En 2012, la Cour d’appel du Yukon (YKCA) a statué que le régime minier de libre accès du Yukon établi en vertu de la Quartz Mining Act était incompatible avec son obligation de consulter les peuples autochtones. 4

Ross River Dena Council (Ross River), un membre de la Première nation Kaska qui n’avait pas conclu d’entente définitive avec les gouvernements fédéral et du Yukon, a contesté le système de libre entrée au motif qu’il n’avait pas été consulté ni accommodé avant l’octroi non discrétionnaire de claims miniers qui avaient une incidence sur ses droits ancestraux.

La YKCA a statué que l’enregistrement d’un claim minier déclenchait l’obligation de consulter du Yukon. Ce faisant, la YKCA a commenté ce qui suit :

"L’obligation de consulter existe pour s’assurer que la Couronne ne gère pas ses ressources d’une manière qui ne tient pas compte des revendications des Autochtones ... Les régimes législatifs qui ne permettent pas de consultation et qui ne fournissent aucun autre moyen tout aussi efficace de reconnaître et d’accommoder les revendications autochtones sont défectueux et ne peuvent être autorisés à subsister. 5"

Comme l’obligation de consulter a été déclenchée par l’enregistrement d’un claim minier, la YKCA a réitéré, dans le contexte du régime de tenure minière, un principe clé de l’obligation de consulter : le Yukon doit entreprendre (et donc le régime de libre entrée doit permettre) des activités de consultation proportionnelles à la mesure dans laquelle les droits ancestraux peuvent être touchés par les activités minières.
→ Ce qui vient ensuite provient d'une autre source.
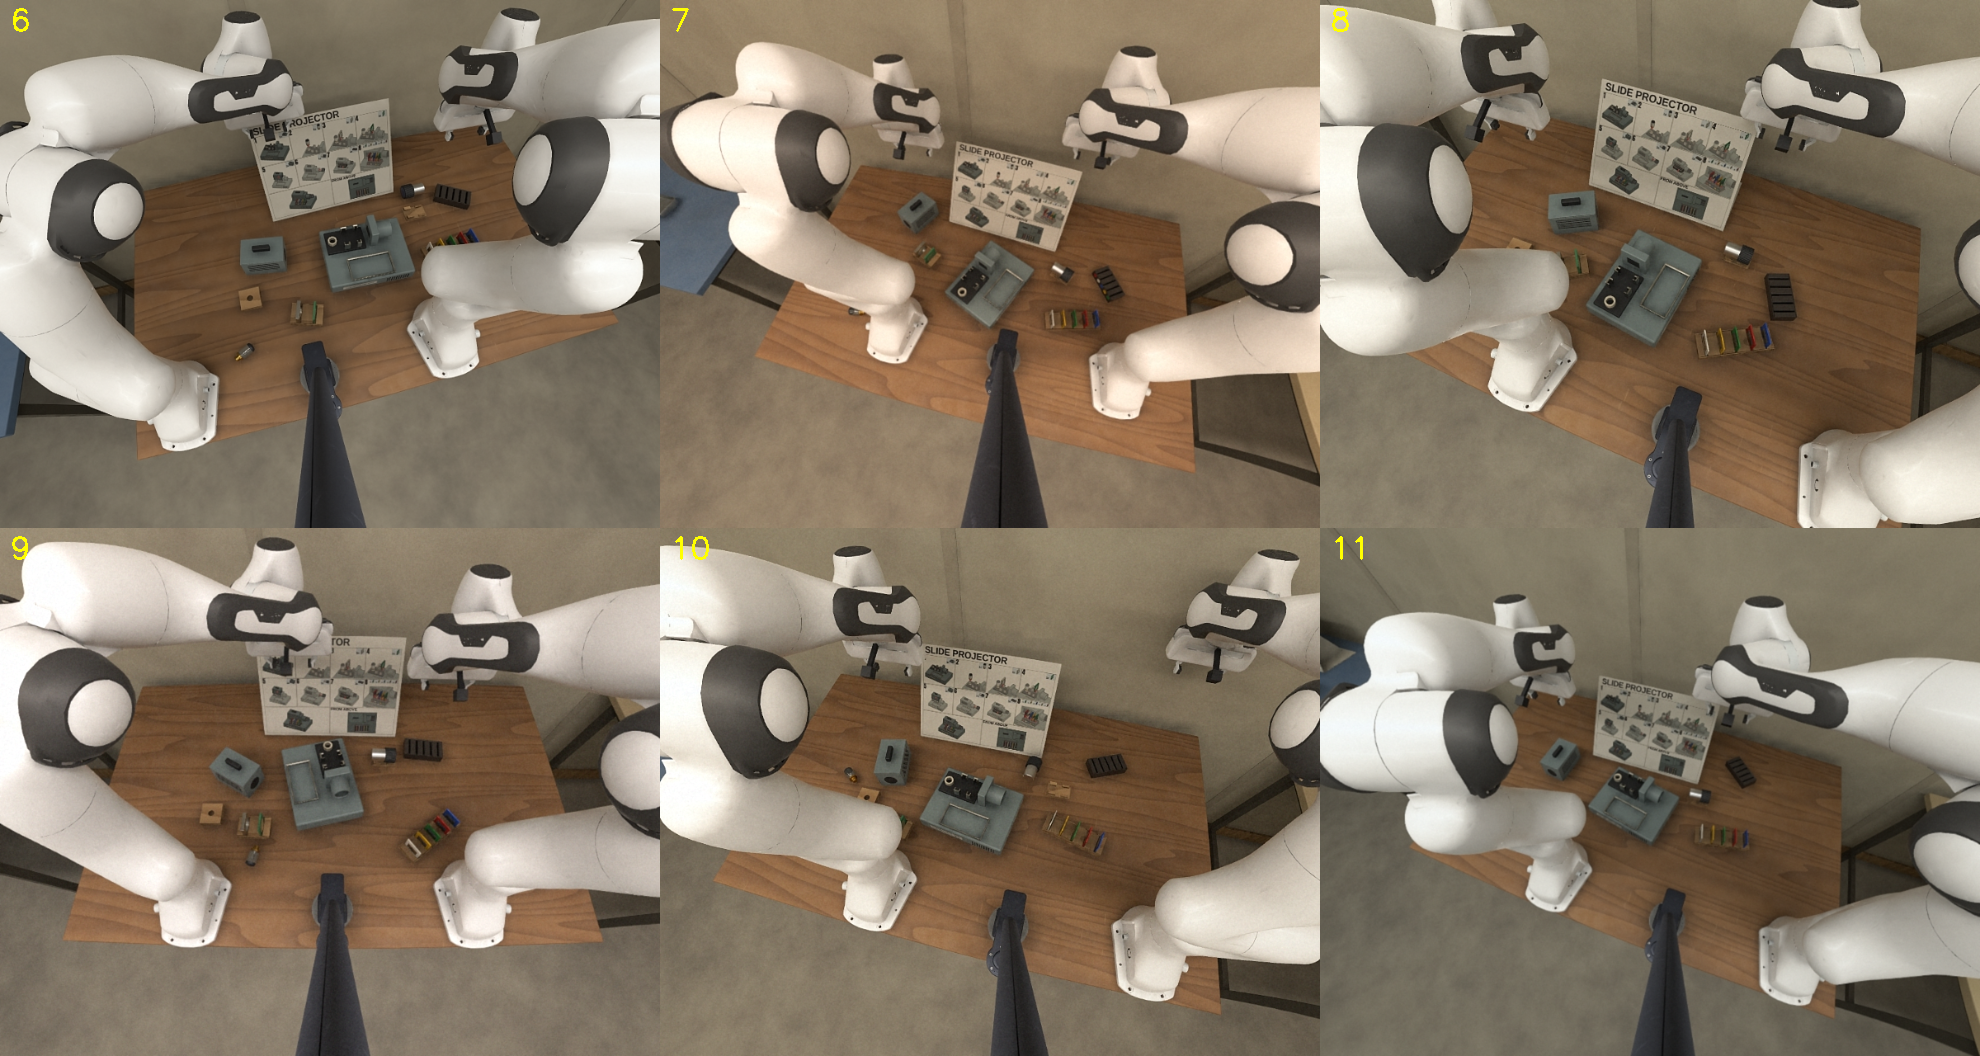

Lorsque les activités d’exploration autorisées par l’enregistrement d’un claim minier auraient un effet préjudiciable grave ou durable sur les droits ancestraux autres que le titre, Ross River doit, avant l’octroi du claim minier, être avisée de ce claim minier et avoir des occasions de consultation.

Le simple fait que le Yukon ait donné un avis à Ross River après l’enregistrement d’un claim minier faisant l’objet d’une revendication de titre ancestral ne satisfaisait pas aux obligations du Yukon en matière d’obligation de consulter. On a plutôt jugé que le Yukon était tenu de consulter les collectivités autochtones avant d’ouvrir des zones pour l’enregistrement des claims miniers assujettis à des revendications de titres ancestraux.

La YKCA a suspendu sa déclaration de l’obligation de consultation du Yukon au-delà du préavis pendant un an après la publication de la décision de permettre la mise en œuvre des modifications nécessaires à la Loi sur l’extraction du quartz.

En 2013, le Yukon a adopté des modifications à la Loi sur l’extraction du quartz et à la Placer Mining Act pour donner suite à la décision de la YKCA. 6 Les modifications comprenaient ce qui suit :

En 2018, le Yukon a annoncé qu’il reporterait le dépôt d’autres modifications proposées à la Loi sur l’extraction du quartz (qui auraient permis la mise en œuvre d’ententes entre le Yukon et les collectivités autochtones en vertu desquelles seule la collectivité autochtone pourrait pénétrer sur des terres actuellement protégées contre le jalonnement aux fins de jalonnement) en réponse aux commentaires des collectivités autochtones et de l’industrie.

Prochaines étapes

La date d’audience pour la demande de Grassy Narrows n’a pas encore été fixée.

Si le claim de Grassy Narrows est couronné de succès, les dispositions de la Loi sur les mines établissant le régime de claim minier et les droits d’exploitation minière pourraient être modifiées.

Pour discuter des autres répercussions et possibilités découlant des changements potentiels au régime des revendications minières, veuillez communiquer avec les auteurs.


1 Le projet de loi 173, Loi modifiant la Loi sur les mines de l’Ontario, a reçu la sanction royale le 28 octobre 2009.

2 Projet de loi 63, article 2.

3 Projet de loi 63, article 22.

4 Ross River Dena Council c. Gouvernement du Yukon [Ross River Dena Council c. Yukon].

5 Ross River Dena Council c. Yukon, au para 37.